Что она станет говорить комендантше, о чем ее спрашивать?! Ольга вышла из машины, перелезла через сугроб и пошла к невысокому крылечку, справа от которого помещалось забитое фанерой окно, а слева — лохматая от оторвавшихся бумажек доска объявлений. Бумажки трепетали на ветру, и казалось, что доска шевелится, сбрасывает кожу, как змея.
Ольге стало противно.
Она была здесь несколько раз, когда Кузе взбредала в голову фантазия отпраздновать свой день рождения «дома», и на уговоры поехать на природу, или к ним, или к Арине, или к Хохлову он не поддавался.

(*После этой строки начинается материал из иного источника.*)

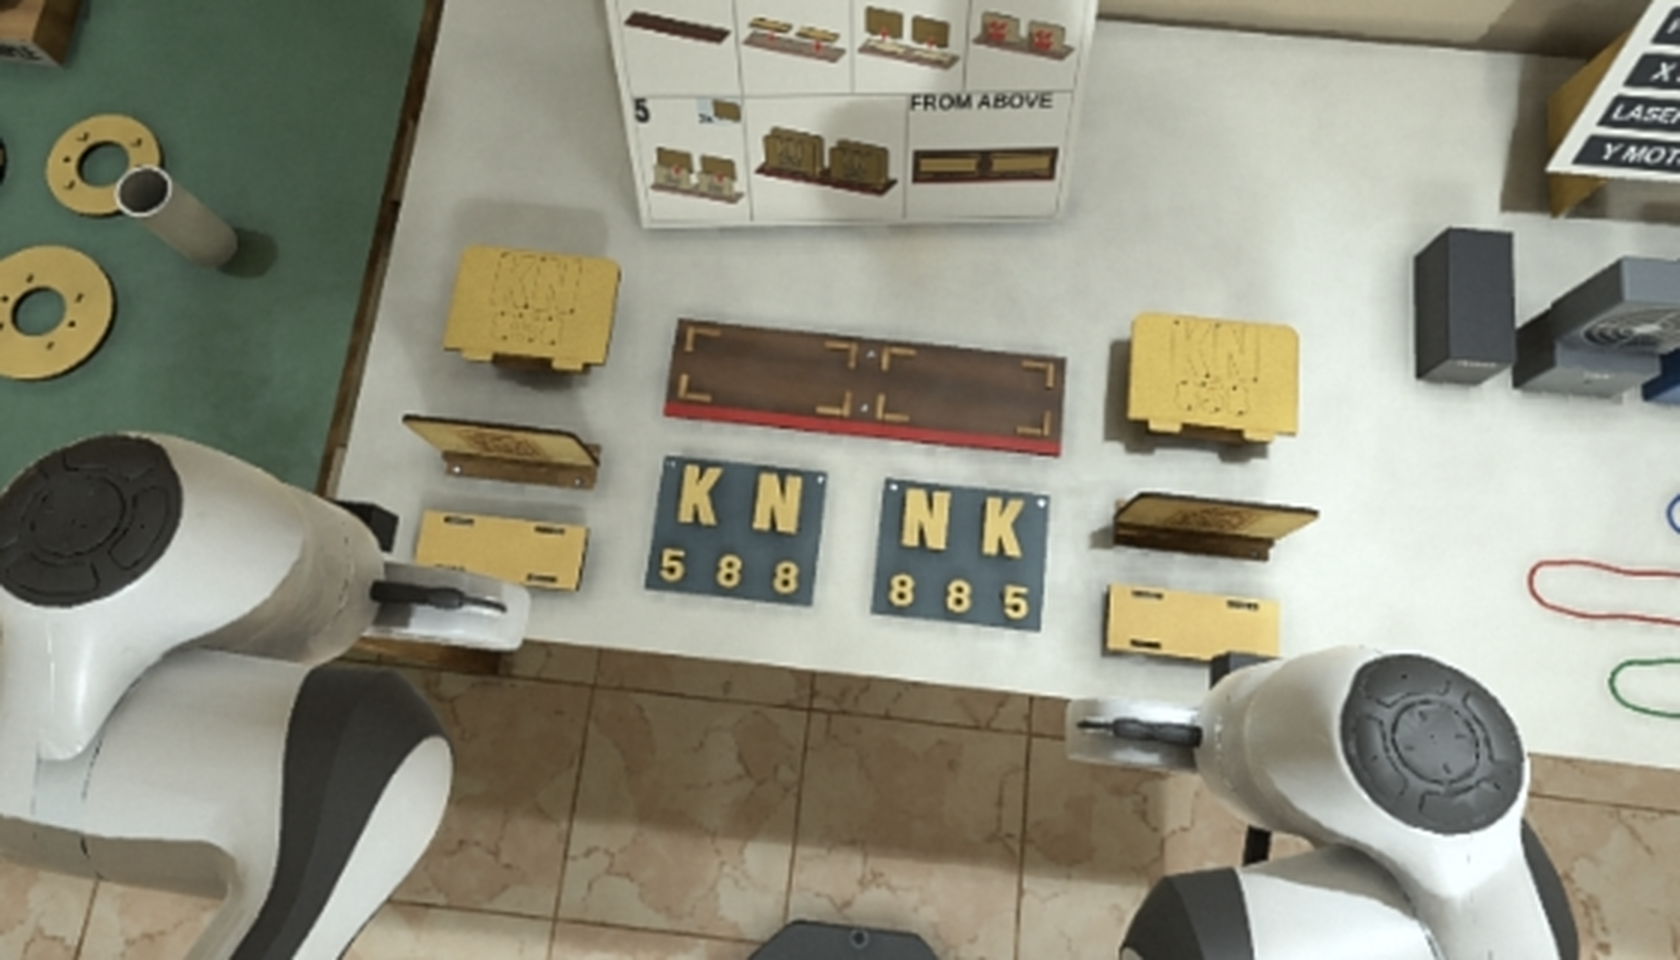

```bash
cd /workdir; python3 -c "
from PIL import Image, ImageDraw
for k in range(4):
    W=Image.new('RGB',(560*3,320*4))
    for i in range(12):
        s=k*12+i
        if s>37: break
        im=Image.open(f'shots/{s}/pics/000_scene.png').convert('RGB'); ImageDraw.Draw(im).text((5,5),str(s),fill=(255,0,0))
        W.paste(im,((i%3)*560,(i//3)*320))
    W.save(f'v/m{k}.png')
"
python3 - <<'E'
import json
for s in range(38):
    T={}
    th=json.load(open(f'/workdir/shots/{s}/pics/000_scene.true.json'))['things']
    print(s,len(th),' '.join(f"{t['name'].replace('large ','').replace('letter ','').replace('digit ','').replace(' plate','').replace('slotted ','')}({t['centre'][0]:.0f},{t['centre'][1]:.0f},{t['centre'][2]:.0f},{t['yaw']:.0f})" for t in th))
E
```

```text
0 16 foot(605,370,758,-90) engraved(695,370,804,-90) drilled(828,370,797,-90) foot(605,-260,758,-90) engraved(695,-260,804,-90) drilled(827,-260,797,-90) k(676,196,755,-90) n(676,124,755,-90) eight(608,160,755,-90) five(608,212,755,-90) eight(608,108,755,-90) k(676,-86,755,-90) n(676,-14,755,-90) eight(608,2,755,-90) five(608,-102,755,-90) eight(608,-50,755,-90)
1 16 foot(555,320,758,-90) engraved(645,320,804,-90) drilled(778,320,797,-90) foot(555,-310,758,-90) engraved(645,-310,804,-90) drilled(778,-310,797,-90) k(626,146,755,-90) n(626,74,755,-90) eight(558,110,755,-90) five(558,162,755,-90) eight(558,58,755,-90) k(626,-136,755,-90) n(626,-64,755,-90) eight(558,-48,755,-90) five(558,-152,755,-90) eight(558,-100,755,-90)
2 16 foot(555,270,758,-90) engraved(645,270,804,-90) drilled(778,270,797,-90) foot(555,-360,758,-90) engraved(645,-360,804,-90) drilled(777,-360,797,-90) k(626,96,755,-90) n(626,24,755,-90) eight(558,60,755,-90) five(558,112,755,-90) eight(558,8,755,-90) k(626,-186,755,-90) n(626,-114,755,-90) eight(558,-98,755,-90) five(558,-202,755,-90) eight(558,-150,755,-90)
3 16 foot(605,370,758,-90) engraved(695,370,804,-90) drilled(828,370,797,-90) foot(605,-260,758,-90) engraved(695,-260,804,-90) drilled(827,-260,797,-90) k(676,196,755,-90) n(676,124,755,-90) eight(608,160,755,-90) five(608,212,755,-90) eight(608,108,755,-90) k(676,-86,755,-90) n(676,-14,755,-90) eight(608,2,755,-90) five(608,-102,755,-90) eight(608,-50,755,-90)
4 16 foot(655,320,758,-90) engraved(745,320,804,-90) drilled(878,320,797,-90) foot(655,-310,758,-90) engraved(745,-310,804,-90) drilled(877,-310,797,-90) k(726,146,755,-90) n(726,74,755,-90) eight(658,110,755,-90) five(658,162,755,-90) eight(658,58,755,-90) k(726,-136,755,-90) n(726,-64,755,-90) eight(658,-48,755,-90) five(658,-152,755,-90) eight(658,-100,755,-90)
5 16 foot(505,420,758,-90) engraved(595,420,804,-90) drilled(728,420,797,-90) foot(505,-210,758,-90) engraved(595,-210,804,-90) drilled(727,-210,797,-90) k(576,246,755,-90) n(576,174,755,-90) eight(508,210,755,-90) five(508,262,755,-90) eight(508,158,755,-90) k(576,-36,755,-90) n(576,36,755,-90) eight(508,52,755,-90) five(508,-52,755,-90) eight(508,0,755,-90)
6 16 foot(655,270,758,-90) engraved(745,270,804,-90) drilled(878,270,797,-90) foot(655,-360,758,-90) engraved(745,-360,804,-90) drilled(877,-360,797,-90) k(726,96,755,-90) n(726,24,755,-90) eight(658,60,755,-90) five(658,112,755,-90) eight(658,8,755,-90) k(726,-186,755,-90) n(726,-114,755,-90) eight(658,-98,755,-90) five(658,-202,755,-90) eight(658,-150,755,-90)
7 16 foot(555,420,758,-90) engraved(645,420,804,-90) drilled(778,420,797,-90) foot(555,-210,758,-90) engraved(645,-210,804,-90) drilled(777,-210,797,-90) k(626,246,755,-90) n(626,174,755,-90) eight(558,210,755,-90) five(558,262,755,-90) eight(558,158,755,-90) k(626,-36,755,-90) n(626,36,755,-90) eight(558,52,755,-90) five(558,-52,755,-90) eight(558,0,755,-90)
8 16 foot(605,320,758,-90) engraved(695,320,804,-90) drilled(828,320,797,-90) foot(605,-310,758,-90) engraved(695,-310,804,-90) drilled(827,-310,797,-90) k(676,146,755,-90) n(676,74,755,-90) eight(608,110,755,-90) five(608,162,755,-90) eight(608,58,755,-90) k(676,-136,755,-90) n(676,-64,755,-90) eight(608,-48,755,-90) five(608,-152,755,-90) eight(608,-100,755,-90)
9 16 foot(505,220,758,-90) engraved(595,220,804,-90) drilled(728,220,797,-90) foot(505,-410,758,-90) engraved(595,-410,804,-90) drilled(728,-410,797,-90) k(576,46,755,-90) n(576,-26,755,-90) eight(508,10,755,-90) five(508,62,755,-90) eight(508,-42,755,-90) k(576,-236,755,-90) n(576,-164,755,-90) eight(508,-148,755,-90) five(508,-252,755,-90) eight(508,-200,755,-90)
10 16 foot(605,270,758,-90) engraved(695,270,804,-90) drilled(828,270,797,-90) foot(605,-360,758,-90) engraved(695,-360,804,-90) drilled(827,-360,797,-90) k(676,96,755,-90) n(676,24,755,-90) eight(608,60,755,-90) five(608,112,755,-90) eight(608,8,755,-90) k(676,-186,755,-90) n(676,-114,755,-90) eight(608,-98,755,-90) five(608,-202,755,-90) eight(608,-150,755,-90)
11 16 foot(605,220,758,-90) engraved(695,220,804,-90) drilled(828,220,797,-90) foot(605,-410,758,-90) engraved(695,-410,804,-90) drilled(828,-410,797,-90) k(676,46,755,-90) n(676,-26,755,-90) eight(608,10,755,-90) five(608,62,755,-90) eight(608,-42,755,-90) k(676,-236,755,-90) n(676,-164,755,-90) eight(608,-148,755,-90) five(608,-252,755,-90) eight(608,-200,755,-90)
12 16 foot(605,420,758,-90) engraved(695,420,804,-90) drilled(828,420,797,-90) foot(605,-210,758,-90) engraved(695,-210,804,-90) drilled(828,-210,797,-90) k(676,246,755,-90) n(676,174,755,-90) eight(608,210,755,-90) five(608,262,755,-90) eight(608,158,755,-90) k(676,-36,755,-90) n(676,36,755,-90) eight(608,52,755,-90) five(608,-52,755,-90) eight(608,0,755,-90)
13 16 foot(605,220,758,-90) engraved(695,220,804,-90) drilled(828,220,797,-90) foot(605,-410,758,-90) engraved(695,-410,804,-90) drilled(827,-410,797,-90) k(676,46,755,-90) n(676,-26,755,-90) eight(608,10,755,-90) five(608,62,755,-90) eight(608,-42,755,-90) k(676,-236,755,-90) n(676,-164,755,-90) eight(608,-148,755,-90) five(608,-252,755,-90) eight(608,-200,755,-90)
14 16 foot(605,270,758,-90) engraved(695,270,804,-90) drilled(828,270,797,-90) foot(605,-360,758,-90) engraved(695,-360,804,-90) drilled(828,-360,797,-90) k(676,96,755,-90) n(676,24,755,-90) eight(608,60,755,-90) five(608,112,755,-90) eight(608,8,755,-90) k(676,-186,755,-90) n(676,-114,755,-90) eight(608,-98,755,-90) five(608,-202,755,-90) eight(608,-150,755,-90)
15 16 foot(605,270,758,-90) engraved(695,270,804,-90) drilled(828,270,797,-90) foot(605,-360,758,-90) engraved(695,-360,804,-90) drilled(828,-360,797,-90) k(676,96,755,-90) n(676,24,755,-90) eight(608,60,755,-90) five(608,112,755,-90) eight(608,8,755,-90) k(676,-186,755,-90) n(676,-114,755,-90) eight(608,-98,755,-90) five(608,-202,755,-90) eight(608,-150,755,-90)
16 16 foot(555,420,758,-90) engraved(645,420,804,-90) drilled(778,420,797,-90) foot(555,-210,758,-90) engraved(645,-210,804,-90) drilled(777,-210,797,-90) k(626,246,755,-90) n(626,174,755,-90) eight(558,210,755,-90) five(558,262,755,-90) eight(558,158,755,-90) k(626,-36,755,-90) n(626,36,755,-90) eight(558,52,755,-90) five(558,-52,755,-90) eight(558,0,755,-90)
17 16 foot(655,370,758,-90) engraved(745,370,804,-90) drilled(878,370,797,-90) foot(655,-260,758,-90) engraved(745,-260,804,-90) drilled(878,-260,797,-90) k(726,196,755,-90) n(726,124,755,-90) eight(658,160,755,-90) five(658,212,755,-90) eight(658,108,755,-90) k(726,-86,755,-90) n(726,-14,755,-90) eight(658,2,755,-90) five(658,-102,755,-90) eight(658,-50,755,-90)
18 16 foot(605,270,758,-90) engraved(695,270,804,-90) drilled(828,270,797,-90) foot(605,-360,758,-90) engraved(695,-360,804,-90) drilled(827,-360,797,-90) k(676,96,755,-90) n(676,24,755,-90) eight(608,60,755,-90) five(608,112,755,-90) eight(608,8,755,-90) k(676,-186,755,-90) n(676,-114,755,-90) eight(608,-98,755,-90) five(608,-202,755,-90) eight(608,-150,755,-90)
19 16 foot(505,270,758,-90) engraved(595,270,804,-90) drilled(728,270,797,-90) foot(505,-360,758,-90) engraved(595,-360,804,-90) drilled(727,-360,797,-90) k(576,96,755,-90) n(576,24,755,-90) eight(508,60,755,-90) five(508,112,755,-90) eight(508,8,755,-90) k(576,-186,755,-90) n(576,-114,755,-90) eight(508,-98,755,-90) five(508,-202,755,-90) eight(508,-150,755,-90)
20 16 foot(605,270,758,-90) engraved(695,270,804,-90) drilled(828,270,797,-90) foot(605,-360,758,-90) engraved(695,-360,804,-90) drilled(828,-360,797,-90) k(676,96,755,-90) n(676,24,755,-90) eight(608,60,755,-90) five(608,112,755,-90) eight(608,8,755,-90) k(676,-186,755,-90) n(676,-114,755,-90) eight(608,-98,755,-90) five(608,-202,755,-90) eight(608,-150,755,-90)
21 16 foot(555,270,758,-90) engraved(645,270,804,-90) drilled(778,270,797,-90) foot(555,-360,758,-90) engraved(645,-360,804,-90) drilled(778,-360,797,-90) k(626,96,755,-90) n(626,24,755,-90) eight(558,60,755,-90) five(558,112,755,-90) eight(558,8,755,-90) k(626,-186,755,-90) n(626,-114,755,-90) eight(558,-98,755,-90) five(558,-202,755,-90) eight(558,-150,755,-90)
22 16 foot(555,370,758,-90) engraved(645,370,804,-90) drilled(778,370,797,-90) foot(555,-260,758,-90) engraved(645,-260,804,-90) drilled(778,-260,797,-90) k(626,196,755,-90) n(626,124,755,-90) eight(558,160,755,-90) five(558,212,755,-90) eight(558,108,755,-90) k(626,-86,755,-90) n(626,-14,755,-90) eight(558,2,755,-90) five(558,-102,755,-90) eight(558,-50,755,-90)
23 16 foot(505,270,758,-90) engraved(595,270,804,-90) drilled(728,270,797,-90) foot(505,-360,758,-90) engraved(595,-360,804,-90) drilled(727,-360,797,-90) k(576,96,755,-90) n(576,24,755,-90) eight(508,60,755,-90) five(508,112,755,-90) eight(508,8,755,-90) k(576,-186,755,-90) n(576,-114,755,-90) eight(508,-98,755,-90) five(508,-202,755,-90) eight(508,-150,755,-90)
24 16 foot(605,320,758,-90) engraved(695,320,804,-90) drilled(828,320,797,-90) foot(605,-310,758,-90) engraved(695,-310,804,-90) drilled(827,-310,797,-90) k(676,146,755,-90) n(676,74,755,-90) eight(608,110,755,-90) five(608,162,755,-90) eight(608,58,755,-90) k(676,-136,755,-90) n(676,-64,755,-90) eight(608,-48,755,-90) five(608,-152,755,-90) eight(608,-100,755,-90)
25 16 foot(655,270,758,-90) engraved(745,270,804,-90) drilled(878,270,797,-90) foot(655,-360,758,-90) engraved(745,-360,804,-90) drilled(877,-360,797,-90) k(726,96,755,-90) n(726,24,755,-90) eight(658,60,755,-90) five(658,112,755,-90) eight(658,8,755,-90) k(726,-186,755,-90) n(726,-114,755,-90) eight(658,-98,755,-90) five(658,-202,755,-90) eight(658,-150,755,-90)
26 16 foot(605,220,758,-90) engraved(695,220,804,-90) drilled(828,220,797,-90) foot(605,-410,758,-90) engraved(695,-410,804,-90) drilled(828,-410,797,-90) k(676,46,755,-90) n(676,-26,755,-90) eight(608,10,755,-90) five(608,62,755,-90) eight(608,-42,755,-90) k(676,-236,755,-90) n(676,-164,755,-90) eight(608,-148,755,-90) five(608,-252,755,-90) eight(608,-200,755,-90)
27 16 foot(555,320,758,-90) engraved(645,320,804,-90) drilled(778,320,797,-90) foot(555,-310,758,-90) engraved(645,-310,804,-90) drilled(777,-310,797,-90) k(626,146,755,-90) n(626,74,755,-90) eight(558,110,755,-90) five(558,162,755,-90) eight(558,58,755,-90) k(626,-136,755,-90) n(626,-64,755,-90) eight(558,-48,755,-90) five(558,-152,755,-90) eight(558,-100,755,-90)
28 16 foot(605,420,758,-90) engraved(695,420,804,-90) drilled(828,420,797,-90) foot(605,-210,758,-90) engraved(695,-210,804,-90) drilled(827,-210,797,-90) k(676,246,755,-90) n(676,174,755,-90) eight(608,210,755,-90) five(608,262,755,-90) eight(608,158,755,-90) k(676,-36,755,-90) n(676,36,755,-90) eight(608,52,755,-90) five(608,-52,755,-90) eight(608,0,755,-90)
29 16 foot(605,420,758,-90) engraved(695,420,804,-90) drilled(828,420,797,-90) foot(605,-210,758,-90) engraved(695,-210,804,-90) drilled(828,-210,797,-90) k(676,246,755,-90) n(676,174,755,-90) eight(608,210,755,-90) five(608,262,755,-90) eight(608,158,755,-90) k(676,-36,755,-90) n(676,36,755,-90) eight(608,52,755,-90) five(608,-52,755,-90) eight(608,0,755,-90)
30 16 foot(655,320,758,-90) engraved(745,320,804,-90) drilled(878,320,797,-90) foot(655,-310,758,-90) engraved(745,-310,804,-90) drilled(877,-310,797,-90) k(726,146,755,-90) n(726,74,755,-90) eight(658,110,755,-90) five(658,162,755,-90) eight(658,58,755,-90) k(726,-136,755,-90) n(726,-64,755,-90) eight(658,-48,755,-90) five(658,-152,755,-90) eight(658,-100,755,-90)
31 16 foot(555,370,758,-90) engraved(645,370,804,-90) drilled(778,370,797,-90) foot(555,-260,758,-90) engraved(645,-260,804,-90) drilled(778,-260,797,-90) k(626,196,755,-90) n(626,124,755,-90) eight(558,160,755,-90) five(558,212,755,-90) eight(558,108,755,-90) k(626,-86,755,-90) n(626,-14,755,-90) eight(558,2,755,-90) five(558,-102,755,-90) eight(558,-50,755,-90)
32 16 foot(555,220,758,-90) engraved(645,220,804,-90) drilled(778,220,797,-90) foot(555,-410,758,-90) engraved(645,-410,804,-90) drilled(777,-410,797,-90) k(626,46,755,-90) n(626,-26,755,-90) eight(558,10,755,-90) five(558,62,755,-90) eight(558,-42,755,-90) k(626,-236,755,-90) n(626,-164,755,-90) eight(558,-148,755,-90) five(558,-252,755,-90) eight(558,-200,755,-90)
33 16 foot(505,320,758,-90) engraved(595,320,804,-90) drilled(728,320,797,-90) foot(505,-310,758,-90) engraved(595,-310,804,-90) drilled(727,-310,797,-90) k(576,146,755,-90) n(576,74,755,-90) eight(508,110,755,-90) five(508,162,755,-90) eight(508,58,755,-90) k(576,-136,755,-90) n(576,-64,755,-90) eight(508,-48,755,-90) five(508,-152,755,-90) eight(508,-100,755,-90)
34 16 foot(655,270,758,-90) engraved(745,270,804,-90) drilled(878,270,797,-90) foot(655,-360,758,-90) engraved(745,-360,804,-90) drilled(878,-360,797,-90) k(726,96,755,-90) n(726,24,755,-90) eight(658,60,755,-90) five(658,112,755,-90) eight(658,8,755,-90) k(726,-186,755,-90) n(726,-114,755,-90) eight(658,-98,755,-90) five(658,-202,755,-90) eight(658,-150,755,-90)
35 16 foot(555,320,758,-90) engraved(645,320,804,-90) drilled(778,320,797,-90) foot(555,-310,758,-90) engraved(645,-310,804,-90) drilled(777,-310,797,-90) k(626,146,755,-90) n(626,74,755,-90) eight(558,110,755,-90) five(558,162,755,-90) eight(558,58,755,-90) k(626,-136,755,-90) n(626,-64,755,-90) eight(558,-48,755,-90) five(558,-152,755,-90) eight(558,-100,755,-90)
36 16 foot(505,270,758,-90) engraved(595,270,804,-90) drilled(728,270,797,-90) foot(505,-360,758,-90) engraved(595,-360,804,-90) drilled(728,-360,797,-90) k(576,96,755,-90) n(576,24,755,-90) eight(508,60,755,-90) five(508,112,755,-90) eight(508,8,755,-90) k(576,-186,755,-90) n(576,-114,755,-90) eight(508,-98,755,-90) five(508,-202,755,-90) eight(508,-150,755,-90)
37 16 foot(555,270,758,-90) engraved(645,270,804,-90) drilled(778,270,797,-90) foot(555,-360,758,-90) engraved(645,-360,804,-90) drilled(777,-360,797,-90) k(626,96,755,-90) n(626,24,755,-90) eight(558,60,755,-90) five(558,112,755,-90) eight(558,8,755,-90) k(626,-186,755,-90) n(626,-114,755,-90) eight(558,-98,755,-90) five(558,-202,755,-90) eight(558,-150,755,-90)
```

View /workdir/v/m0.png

Она помнила смертную тоску длинных и темных коридоров, тесноту «холлов» — так почему-то назывались лестничные клетушки, окна, которые не мылись никогда, детские коляски в углах, запах пережаренного лука и постного масла — глухой, убогий, будто военный быт, вызывающий в своем крайнем нищенстве, выставленном напоказ.
Ведь, черт побери, окна можно помыть, вместо фанеры вставить стекло, — чай, не при Иване Грозной живем, стекло не на вес золота! — «холл» замкнуть на ключ, чтобы не лезли посторонние, с плиты сгрести многолетний жир, старые обои, отстававшие длинными языками, поотрывать и наклеить новые, в веселенький цветочек, все не так погано!…
Но нет.
Люди жили здесь годами, а некоторые и умирали тут же, в нищете и грязи, и все в ожидании «лучшей доли», которая вот-вот должна на них откуда-то свалиться, да никак не валится!